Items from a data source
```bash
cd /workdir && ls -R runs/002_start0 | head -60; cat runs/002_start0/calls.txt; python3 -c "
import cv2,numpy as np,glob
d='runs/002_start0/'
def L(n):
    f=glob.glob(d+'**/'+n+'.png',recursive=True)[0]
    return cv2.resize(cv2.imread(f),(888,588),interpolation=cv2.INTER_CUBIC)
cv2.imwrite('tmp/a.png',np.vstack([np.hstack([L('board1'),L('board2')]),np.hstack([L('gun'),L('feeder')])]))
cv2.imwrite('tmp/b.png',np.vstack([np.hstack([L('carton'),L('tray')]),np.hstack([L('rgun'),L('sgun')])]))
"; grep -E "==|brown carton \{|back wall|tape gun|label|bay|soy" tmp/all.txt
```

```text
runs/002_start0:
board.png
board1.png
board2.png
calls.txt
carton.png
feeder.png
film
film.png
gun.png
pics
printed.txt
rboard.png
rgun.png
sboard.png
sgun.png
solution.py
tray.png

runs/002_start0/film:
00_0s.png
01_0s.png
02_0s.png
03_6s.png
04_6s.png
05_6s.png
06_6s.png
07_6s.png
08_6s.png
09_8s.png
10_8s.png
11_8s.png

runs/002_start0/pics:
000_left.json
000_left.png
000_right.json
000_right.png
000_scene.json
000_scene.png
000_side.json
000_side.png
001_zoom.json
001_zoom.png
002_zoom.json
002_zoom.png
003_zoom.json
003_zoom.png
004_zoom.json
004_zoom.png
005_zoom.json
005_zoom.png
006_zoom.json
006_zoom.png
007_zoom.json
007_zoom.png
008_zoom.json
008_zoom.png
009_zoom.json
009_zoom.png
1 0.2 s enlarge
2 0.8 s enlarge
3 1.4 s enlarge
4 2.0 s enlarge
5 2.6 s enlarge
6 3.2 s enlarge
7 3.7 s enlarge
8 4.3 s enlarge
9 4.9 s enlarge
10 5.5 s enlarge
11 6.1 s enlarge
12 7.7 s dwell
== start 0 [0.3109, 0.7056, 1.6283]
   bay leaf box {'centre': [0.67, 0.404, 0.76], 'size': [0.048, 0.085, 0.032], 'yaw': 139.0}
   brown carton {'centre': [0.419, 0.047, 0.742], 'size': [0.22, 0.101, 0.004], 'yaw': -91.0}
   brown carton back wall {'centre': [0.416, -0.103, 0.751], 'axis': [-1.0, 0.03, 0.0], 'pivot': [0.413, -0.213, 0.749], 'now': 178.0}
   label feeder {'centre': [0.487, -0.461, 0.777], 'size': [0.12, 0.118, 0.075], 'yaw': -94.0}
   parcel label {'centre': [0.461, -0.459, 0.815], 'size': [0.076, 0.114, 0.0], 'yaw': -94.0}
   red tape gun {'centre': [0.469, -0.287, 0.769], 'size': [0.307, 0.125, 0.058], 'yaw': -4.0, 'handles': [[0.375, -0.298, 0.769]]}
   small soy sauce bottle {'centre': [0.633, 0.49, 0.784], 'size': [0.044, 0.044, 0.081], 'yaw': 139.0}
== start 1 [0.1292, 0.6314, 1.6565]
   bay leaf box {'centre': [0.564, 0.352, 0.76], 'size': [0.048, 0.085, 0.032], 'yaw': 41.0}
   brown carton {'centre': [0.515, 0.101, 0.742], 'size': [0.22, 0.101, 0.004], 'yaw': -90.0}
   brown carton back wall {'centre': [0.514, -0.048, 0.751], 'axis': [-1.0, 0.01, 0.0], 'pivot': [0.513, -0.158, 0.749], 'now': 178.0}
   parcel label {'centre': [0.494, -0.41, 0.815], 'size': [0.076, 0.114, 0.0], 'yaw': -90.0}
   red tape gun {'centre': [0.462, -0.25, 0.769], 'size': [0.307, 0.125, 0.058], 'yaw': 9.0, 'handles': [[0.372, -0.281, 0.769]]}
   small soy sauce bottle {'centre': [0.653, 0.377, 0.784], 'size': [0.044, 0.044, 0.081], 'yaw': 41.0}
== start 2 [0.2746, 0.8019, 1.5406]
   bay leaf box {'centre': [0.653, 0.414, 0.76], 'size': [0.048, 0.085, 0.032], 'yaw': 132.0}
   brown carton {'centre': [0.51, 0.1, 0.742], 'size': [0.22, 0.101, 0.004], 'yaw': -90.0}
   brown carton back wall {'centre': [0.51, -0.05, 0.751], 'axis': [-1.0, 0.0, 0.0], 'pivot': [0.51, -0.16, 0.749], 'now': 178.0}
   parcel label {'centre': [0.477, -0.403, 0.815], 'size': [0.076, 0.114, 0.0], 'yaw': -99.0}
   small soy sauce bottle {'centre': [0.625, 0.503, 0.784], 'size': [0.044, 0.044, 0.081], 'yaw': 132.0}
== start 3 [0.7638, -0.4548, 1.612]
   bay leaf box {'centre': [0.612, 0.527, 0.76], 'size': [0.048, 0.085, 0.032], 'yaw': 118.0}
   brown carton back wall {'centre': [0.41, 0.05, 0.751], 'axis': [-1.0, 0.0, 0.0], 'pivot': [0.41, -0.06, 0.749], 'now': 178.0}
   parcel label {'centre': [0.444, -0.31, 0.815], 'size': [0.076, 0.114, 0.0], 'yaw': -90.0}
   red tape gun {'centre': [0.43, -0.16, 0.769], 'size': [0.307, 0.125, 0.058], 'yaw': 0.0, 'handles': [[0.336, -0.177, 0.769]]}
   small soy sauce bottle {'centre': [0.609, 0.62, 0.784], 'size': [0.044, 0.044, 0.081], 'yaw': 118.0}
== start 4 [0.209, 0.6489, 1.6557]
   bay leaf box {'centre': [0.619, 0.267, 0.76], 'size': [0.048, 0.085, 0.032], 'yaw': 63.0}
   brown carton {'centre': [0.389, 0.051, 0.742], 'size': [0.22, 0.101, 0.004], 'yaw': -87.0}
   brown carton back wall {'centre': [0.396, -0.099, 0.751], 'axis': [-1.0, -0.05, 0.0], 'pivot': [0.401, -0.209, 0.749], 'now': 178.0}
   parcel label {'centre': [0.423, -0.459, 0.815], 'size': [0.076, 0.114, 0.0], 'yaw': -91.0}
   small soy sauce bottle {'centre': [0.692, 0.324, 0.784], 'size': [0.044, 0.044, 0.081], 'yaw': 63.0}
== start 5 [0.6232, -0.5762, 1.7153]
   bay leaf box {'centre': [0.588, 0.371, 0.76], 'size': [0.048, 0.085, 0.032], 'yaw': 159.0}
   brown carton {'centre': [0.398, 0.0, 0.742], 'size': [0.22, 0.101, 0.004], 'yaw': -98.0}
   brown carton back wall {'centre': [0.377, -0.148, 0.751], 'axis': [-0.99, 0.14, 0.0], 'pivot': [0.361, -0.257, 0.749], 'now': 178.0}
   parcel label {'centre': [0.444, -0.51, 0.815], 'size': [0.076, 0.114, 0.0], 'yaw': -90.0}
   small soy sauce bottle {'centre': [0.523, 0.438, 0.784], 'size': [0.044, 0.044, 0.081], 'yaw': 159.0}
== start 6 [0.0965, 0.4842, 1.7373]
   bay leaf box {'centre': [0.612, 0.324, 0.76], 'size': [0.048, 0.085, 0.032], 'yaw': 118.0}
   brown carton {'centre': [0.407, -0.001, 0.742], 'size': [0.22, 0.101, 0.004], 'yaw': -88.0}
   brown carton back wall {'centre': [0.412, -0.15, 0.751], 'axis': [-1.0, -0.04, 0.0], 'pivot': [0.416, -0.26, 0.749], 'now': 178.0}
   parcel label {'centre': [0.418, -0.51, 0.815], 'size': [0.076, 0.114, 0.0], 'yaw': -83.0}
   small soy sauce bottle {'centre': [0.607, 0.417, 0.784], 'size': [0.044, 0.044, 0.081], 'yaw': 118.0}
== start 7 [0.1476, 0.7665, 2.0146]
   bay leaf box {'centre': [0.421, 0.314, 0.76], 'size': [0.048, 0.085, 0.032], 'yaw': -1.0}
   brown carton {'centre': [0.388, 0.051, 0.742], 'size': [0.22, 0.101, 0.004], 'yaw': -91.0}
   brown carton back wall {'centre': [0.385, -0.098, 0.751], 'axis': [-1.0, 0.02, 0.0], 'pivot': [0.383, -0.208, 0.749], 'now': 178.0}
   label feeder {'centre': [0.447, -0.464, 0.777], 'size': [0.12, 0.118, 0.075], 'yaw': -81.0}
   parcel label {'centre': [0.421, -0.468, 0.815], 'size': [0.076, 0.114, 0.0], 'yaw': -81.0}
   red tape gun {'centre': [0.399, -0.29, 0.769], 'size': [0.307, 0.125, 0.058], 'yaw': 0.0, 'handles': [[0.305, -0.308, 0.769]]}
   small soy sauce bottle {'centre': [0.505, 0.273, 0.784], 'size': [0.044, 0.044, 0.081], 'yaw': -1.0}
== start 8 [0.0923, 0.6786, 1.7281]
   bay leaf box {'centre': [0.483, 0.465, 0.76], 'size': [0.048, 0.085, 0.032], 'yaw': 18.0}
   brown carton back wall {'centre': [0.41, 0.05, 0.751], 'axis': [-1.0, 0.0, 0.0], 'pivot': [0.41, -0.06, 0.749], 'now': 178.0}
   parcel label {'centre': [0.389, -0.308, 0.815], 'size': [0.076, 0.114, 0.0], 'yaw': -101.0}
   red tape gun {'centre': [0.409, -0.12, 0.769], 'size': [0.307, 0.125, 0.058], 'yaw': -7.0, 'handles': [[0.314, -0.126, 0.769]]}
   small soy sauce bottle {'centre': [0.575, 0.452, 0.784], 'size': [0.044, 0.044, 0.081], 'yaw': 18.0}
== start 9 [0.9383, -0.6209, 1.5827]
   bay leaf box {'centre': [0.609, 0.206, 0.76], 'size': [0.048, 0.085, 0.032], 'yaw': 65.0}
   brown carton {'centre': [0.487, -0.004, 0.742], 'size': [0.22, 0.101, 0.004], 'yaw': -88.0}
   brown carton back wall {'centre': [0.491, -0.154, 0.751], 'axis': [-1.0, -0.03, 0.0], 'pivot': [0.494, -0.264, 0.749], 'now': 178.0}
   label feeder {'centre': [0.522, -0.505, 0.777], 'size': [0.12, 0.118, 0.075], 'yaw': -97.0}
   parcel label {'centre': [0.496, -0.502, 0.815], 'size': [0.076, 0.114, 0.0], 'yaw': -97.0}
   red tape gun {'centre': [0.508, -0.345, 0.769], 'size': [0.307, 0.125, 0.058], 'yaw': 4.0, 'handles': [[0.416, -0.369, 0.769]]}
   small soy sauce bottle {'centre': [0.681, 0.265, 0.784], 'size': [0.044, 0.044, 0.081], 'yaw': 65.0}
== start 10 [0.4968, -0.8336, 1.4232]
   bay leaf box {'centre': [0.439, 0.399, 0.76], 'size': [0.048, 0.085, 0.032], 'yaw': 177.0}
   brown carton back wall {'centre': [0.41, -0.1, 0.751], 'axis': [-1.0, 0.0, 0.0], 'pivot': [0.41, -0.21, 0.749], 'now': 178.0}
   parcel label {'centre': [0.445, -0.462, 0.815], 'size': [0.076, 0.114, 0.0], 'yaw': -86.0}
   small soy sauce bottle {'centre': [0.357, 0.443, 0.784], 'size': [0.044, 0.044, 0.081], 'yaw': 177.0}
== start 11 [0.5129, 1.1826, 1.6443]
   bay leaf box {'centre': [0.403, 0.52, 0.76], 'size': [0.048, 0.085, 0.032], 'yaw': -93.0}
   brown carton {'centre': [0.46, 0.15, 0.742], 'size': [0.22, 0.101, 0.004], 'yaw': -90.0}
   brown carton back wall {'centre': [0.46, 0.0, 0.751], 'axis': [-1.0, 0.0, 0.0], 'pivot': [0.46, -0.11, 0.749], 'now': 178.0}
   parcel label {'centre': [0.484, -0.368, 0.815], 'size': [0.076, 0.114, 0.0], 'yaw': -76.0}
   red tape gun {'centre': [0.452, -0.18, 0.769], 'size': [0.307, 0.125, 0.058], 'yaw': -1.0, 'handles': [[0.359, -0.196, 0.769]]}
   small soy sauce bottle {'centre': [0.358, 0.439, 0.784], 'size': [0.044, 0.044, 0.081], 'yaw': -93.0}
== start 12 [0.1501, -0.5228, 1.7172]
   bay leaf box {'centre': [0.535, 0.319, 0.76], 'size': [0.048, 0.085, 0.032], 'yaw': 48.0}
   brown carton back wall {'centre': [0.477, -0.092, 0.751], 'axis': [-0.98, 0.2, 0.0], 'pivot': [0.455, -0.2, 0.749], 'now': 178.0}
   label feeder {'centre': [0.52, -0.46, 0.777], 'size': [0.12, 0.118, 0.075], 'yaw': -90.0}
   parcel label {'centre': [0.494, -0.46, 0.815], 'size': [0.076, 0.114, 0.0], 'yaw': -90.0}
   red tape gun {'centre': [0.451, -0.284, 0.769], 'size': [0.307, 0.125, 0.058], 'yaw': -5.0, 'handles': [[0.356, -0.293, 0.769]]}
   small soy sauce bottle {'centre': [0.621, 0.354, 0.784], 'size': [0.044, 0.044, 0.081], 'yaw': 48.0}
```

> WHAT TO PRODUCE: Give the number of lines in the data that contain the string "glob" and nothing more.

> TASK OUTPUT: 2